Abstract

Synopsis The research problem This paper aims to test whether an acquirer’s past earnings quality (proxied by the level of earnings management) serves as an indicator of its trustworthiness in view of the inclusion of an earnout agreement in an acquisition contract. Motivation Prior studies highlighted the benefits of earnout agreements, showing that they help reduce adverse selection problems and valuation risk faced by the acquirers. However, not much attention has been paid to the risks that these contracts entail. The majority of earnouts are based on accounting performance measures, which may be subject to earnings management by the acquirer to reduce, or even avoid, contingent payments. Therefore, the decision to include an earnout in an acquisition may depend on the sellers’ perceived probability that the acquirer will use opportunistic tactics to avoid the contingent payment, as indicated by the acquirer’s past behavior. The test hypotheses H1: The likelihood of inclusion of earnouts in acquisition deals is negatively associated with the level of earnings management in the acquirer’s past financial statements. H2: The relation between earnings management and the use of earnouts is stronger when the bidder has no acquisition track record. Target population M&A advisors, financial analysts, stakeholders of companies engaging in M&A deals. Adopted methodology Logit regressions, propensity score matching analyses for robustness. Analyses Using a sample of 8,968 acquisition deals completed by US listed companies between 2002 and 2014, we examine the association between the use of earnouts and bidder’s earnings quality (proxied by the level of earnings management) controlling for the determinants of the use of earnouts described by previous literature.
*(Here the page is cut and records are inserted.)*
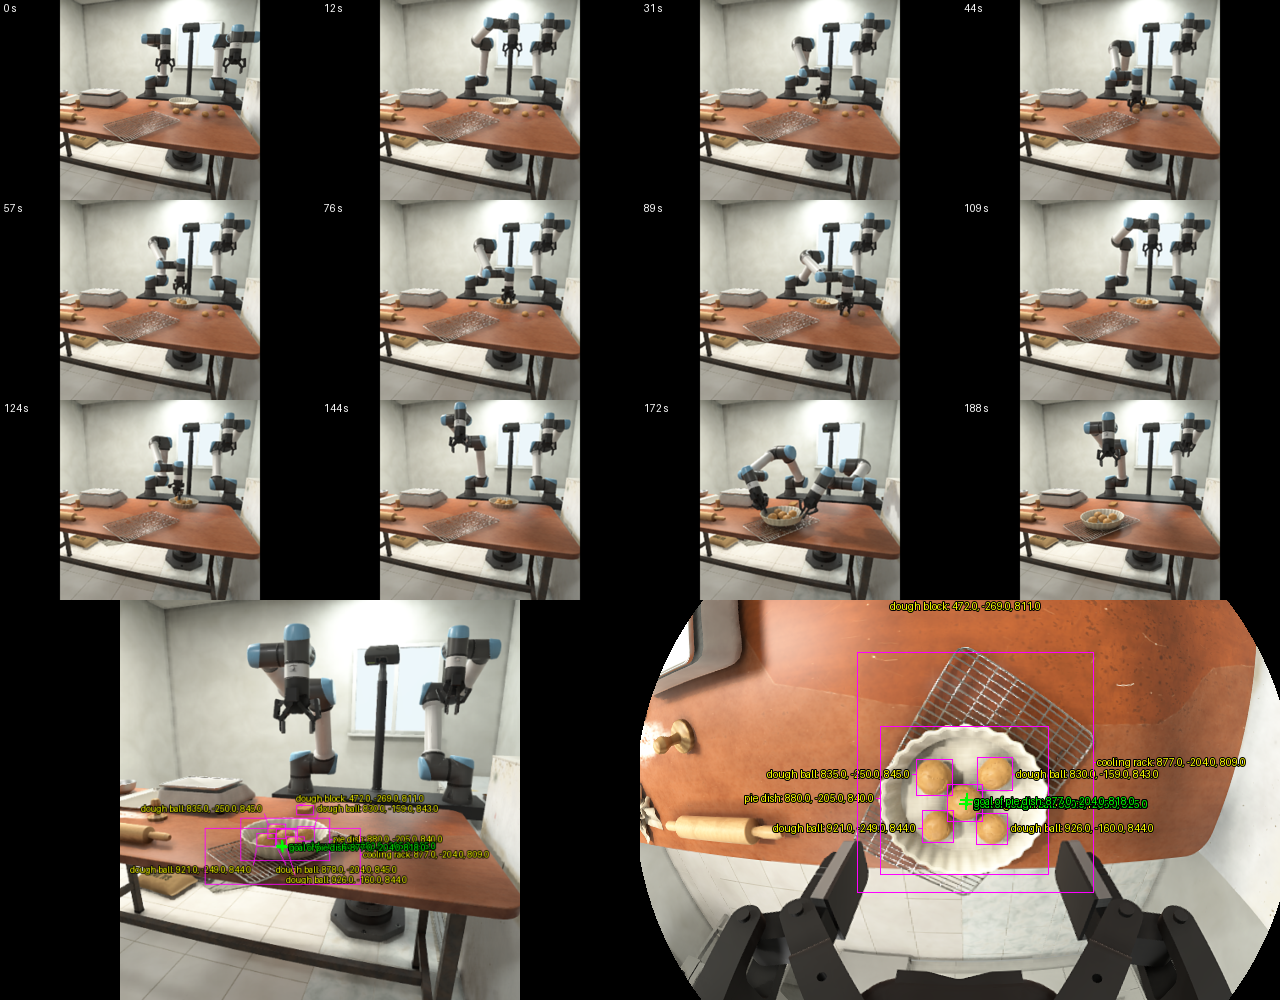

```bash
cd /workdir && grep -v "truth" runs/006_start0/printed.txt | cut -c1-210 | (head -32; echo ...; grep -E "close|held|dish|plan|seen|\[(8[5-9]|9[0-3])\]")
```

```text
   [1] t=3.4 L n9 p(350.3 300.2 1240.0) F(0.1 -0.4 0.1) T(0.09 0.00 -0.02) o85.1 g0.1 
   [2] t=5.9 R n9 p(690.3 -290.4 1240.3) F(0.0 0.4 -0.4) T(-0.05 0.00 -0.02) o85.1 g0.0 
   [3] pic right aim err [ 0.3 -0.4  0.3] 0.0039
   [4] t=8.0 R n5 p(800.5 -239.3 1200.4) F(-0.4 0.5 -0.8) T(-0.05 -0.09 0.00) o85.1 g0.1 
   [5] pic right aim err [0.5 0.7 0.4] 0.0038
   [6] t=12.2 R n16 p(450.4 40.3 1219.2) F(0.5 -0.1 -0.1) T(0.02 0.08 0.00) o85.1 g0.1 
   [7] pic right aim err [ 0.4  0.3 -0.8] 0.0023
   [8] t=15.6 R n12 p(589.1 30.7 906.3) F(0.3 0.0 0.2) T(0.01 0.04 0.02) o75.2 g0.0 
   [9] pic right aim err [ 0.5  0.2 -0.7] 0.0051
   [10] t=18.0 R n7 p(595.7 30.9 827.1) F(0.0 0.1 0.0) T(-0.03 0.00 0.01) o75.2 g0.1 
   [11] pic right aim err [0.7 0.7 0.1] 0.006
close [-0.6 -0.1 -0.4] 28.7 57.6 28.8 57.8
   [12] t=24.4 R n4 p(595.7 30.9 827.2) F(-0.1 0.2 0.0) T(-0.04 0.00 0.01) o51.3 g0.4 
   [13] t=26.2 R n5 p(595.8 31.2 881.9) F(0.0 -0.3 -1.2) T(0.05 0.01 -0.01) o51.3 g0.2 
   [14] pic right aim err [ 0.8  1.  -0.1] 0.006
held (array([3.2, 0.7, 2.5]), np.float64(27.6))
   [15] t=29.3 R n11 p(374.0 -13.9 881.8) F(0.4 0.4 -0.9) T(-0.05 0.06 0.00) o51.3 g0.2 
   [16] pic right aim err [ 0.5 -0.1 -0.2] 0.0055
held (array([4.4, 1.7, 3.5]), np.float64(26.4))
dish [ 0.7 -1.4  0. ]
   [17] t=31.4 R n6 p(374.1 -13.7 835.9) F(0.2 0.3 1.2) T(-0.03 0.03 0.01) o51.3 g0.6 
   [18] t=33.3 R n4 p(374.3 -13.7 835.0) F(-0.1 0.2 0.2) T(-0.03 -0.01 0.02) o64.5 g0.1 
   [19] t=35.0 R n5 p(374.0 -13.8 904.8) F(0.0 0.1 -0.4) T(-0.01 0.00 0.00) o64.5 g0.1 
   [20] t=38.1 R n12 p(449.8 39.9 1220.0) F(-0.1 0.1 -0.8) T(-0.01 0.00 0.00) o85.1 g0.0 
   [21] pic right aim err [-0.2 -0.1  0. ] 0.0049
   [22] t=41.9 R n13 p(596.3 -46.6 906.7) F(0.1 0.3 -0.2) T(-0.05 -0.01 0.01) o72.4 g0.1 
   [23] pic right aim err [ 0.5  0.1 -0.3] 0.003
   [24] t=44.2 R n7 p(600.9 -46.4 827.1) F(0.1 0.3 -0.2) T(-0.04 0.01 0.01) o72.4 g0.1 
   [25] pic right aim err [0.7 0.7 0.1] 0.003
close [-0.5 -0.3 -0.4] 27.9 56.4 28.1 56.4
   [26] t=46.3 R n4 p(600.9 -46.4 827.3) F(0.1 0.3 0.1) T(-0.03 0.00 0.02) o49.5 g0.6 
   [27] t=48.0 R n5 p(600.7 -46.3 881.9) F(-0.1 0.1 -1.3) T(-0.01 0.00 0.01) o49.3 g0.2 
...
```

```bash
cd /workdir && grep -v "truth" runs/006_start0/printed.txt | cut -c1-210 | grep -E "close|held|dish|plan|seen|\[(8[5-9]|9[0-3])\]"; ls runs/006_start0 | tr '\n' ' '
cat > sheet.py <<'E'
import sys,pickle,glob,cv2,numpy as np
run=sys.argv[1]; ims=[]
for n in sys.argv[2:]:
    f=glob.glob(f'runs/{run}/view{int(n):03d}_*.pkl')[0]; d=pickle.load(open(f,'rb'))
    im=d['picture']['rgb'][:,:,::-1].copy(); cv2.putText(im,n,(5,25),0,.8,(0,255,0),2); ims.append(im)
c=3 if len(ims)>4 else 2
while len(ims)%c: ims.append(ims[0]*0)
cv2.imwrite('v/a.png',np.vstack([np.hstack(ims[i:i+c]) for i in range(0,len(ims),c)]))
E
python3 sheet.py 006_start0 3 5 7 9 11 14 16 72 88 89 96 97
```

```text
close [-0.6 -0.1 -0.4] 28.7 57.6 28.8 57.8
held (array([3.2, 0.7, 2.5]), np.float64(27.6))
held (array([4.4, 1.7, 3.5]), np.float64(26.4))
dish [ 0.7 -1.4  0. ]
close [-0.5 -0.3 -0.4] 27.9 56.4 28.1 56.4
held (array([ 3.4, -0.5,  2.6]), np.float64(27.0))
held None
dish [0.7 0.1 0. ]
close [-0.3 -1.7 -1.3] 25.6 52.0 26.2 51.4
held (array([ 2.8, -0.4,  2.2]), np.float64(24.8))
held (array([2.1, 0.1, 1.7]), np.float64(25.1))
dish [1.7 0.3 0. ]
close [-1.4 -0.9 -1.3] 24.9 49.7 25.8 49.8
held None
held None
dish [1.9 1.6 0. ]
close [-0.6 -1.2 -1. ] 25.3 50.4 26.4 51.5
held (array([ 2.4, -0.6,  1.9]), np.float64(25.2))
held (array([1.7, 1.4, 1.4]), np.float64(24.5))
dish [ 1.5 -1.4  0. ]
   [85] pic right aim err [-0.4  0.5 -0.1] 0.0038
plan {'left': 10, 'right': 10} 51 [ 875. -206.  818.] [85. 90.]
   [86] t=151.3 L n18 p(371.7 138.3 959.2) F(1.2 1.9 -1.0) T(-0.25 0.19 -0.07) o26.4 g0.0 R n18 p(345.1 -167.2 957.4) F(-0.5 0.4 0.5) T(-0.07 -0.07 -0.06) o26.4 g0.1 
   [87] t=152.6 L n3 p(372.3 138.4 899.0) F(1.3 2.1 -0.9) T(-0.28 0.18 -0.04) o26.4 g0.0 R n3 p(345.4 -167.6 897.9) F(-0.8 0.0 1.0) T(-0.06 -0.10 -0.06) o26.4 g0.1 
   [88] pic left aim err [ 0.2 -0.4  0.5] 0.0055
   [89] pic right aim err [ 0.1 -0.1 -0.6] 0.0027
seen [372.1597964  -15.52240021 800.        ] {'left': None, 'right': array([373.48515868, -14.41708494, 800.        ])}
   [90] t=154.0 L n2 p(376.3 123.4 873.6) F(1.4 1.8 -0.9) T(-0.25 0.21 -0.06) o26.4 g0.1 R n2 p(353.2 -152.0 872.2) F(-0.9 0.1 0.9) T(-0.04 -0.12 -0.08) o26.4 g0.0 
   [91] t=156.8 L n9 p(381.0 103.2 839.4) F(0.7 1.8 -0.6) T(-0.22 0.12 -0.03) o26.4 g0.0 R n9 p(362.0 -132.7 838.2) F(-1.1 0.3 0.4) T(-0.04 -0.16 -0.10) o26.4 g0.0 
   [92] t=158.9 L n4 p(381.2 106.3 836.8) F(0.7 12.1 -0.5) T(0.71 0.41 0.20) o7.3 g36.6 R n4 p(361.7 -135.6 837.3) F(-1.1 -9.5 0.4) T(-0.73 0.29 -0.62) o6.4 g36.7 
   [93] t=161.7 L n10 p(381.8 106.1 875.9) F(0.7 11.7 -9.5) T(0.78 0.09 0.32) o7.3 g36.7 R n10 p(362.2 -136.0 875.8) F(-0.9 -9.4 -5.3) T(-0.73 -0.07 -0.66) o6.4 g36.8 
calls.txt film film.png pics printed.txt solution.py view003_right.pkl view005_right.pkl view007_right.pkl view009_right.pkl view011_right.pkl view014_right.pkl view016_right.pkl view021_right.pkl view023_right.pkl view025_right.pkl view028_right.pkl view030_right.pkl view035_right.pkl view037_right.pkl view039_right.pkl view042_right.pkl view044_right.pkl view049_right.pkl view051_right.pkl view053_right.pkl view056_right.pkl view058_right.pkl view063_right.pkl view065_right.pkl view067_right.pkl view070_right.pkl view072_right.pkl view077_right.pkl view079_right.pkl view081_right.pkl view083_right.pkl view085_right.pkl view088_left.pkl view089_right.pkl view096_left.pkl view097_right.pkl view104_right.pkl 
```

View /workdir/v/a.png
We collected acquisitions data from Thomson ONE Banker and accounting information from Compustat. Using logit models, we regress the choice to include an earnout in an M&A deal on several earnings management proxies and on the interaction between the latter variables and bidder’s acquisition track record. Findings We find robust evidence that the level of the acquirer’s past earnings management is negatively associated to the probability of inclusion of an earnout in acquisition contracts. This association is stronger if the bidder has no prior acquisition history and is robust to various measures of earnings management and to controls for other external monitoring mechanisms.